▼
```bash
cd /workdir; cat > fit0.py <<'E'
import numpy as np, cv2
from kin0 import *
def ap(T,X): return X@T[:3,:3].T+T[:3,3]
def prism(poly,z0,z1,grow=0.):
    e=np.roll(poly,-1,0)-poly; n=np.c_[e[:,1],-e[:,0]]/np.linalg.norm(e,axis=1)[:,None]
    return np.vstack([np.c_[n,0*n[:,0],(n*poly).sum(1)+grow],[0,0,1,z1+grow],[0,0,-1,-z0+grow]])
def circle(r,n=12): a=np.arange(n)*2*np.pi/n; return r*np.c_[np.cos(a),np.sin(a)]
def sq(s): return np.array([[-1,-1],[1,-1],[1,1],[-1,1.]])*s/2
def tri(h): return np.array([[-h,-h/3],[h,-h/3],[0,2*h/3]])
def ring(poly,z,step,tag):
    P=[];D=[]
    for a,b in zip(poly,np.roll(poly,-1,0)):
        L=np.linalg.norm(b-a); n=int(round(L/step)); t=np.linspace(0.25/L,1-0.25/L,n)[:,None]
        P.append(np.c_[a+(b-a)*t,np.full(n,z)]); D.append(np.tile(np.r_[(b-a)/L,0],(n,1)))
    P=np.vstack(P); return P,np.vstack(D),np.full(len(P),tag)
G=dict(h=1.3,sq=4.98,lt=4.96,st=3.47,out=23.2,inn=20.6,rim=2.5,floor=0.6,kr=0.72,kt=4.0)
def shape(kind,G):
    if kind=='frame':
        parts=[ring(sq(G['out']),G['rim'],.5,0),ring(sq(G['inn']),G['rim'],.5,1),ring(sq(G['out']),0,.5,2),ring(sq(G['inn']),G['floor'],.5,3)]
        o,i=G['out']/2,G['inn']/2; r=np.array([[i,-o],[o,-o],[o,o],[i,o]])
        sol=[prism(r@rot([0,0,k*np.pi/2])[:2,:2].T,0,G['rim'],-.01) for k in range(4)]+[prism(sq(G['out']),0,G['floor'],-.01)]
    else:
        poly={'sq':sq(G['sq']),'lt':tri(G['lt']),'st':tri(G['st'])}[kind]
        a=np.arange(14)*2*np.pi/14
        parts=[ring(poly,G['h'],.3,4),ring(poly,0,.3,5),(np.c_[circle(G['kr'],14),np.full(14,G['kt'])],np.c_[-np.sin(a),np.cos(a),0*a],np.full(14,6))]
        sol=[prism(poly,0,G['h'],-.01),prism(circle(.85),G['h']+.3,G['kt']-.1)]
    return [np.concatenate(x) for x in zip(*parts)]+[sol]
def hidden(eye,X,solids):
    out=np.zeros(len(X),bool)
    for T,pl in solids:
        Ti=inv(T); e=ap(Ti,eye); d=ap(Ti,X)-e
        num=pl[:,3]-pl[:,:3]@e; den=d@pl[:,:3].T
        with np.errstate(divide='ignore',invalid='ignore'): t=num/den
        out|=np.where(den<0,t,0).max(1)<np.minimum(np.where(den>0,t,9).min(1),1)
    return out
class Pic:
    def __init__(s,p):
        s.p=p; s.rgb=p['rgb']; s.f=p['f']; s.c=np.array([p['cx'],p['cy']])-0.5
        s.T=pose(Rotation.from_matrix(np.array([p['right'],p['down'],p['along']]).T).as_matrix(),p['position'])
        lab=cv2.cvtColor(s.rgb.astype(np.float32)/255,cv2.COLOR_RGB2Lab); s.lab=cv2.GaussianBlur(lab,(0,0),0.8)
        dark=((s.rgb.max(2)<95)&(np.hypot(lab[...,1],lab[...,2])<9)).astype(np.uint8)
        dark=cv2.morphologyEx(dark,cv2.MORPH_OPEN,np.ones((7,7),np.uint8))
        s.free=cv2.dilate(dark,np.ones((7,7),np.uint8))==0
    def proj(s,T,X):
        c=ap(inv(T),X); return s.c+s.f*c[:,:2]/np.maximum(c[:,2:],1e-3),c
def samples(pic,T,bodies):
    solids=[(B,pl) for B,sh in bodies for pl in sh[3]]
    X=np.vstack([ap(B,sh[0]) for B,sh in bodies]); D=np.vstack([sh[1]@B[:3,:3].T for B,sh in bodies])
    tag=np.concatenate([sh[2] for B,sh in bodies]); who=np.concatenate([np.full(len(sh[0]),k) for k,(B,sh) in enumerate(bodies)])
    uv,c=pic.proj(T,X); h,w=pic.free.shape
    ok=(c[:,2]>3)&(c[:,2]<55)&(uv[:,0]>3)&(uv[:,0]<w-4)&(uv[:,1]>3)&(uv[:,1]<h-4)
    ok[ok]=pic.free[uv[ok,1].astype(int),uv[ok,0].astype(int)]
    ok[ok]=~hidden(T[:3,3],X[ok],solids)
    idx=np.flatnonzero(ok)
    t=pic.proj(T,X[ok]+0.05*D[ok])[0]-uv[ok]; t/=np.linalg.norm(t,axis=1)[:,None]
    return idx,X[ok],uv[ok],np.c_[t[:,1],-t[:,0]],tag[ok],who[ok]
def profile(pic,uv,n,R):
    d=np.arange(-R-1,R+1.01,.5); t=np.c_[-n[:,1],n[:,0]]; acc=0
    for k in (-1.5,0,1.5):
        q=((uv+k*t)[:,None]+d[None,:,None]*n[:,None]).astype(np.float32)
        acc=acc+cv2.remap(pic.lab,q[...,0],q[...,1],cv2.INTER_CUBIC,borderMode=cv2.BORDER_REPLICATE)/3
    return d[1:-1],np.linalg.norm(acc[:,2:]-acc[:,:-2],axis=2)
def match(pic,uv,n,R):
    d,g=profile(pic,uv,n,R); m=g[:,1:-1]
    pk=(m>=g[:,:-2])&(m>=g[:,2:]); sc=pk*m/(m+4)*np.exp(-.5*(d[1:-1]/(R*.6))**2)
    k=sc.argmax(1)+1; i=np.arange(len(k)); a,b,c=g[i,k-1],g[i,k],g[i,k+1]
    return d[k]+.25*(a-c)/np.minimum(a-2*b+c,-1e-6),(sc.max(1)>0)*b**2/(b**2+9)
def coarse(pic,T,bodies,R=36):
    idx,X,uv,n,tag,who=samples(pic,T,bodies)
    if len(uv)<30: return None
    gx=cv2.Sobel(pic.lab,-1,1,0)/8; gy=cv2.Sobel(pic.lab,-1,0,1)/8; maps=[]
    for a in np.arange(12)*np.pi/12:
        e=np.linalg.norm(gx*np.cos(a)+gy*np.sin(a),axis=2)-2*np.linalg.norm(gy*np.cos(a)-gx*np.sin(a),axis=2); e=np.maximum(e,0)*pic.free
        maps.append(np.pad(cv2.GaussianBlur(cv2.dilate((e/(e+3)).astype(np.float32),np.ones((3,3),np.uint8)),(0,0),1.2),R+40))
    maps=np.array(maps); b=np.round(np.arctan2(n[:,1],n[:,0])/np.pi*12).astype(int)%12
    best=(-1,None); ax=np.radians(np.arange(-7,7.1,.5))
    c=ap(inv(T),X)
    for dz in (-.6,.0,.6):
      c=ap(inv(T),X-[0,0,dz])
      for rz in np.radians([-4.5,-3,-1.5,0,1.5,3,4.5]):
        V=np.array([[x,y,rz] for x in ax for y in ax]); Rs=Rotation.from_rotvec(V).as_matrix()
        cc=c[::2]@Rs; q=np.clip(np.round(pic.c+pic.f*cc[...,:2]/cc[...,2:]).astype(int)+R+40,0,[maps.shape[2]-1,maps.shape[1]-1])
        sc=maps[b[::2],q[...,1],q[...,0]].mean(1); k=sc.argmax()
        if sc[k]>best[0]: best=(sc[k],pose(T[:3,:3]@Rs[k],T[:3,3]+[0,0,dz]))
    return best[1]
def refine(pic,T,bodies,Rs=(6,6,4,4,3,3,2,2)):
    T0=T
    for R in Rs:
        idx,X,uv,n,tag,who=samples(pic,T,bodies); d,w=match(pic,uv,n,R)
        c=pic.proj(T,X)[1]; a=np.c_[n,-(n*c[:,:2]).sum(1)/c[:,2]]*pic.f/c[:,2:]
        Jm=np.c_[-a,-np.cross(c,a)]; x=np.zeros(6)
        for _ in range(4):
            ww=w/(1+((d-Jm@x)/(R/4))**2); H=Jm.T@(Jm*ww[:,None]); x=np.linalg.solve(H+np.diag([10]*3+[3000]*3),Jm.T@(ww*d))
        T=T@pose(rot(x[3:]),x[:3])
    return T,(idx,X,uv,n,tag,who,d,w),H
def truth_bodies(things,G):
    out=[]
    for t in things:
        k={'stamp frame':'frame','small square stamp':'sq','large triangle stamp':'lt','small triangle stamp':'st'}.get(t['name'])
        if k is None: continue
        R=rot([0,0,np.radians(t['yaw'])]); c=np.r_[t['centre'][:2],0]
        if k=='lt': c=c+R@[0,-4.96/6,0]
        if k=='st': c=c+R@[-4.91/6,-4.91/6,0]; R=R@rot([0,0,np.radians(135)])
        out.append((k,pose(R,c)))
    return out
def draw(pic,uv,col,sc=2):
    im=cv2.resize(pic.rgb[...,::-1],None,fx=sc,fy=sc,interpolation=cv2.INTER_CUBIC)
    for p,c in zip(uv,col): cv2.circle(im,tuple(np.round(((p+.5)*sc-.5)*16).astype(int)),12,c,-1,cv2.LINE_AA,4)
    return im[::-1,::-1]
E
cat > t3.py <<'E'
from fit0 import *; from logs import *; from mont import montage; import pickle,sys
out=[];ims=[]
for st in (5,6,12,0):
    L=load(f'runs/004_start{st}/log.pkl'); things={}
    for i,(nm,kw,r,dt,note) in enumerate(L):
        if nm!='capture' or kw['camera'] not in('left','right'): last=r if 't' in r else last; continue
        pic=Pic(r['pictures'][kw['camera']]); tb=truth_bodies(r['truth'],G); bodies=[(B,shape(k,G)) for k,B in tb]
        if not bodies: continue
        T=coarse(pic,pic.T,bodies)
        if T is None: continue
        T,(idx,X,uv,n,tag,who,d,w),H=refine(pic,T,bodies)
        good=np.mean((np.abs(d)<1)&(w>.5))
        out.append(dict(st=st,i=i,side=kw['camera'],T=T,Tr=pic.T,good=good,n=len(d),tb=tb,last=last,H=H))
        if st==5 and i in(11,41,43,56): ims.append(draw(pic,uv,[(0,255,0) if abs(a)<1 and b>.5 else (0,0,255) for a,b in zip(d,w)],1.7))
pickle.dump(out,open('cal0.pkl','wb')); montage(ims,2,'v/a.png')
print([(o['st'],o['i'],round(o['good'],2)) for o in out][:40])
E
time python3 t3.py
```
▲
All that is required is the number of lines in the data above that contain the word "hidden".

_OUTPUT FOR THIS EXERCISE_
2